A medida que la administración anterior avanzaba, el compromiso de "consolidación fiscal responsable" perdió su base, evidenciado por el incumplimiento de los pilares de la regla fiscal que sus propios miembros habían promovido. En 2024, se registraron desvíos significativos en el resultado fiscal estructural y un aumento del gasto que no respetó los límites establecidos. Asimismo, la activación de salvaguardas para permitir un mayor endeudamiento demuestra que las normas fueron transgredidas por aquellos que inicialmente las defendieron.
Estos problemas se agravan con la postergación de pagos para 2025 y la manipulación de ingresos, distorsionando así el balance fiscal de 2024 y condicionando la gestión del nuevo gobierno. Este último se enfrenta a un contexto extremadamente complejo para la elaboración de su presupuesto, que debe equilibrar las urgentes necesidades de la población con la imperiosa necesidad de reconstituir el Estado y sus instituciones, además de responder a requerimientos fiscales y dificultades en el panorama internacional.
A pesar de la adversidad, el nuevo gobierno ha demostrado una notable capacidad de negociación dentro del Parlamento, logrando acuerdos que podrían sentar las bases para una gestión más equilibrada y responsable en el futuro.

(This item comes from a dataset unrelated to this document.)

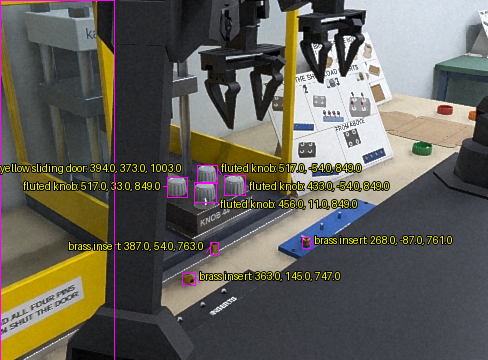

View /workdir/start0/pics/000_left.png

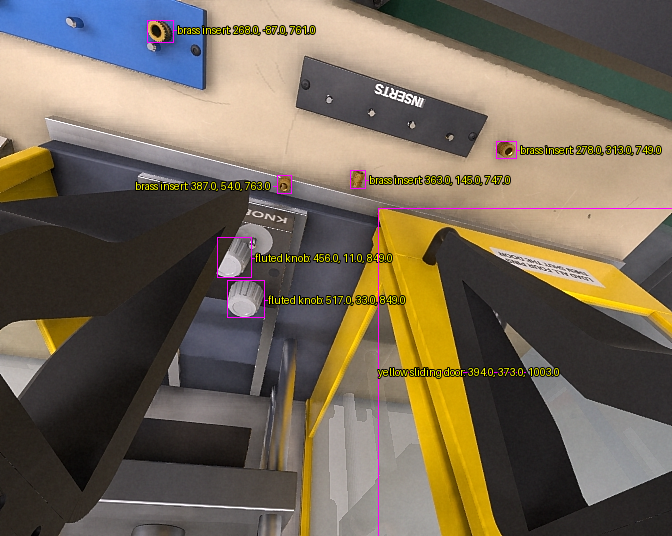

Sin embargo, el éxito dependerá de su habilidad para abordar de manera eficaz los desafíos que se presentan y de su compromiso con el desarrollo de políticas públicas que prioricen el bienestar social, la inversión en los sectores más vulnerables y la sostenibilidad fiscal a largo plazo.
La reciente Rendición de Cuentas no solo pone de relieve la gravedad de la herencia fiscal dejada por la administración anterior, sino que también plantea un llamado urgente a la acción para enfrentar las complejas realidades sociales y económicas de Uruguay. La capacidad de respuesta del gobierno actual será crucial para no solo manejar la crisis fiscal, sino también para garantizar una recuperación sostenible y equitativa que beneficie a toda la población.